Nuo Therapeutics (AURX) director granted and cancels loan-linked warrants
Rhea-AI Filing Summary
Nuo Therapeutics, Inc. director and 10% owner Scott M. Pittman reported several warrant-related transactions tied to a loan agreement. He received new Prepayment Restated, Second Restated, and Interim Warrants, each exercisable at $1.50 per share of common stock.
The filing shows cancellation of previously issued Second and Prepayment Warrants in exchange for the new restated warrants on similar terms under an Amended and Restated Loan and Security Agreement dated May 29, 2026. After these moves, he directly holds Interim Warrants for 17,450 underlying shares, with additional restated and prepayment warrants vesting only if specified funding or prepayment events occur.
Positive
- None.
Negative
- None.
Insights
Board-approved restructuring swaps prior warrants for new loan-linked warrants.

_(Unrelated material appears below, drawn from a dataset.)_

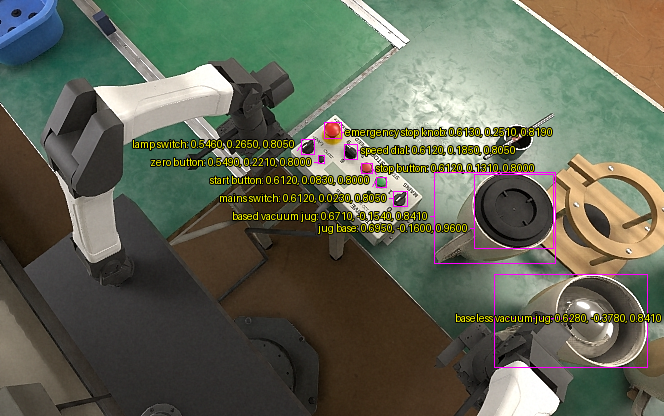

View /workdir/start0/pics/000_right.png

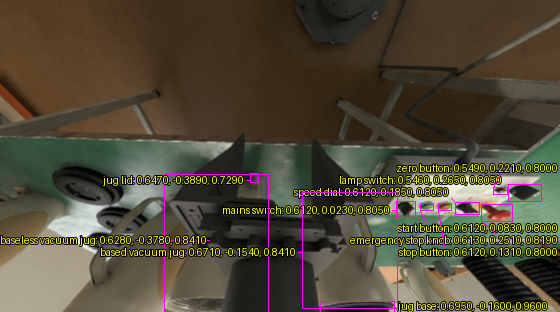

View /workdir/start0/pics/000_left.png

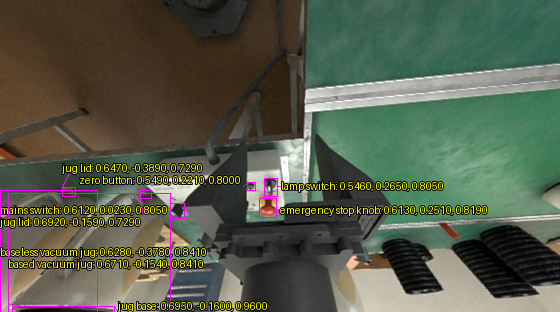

The transactions show Scott M. Pittman, a director and 10% owner, cancelling older Second and Prepayment Warrants and receiving new Interim, Restated Second, and Prepayment Restated Warrants at a $1.50 exercise price, all tied to a Loan and Security Agreement.
Footnotes state the new restated warrants have the same terms and exercise price as the cancelled ones, suggesting a structural reset rather than incremental economics. Key conditions include vesting of 17,500 Restated Second Warrants only if a Second Funding occurs by September 30, 2026, and prepayment-related warrants vesting upon a prepayment event by December 31, 2028.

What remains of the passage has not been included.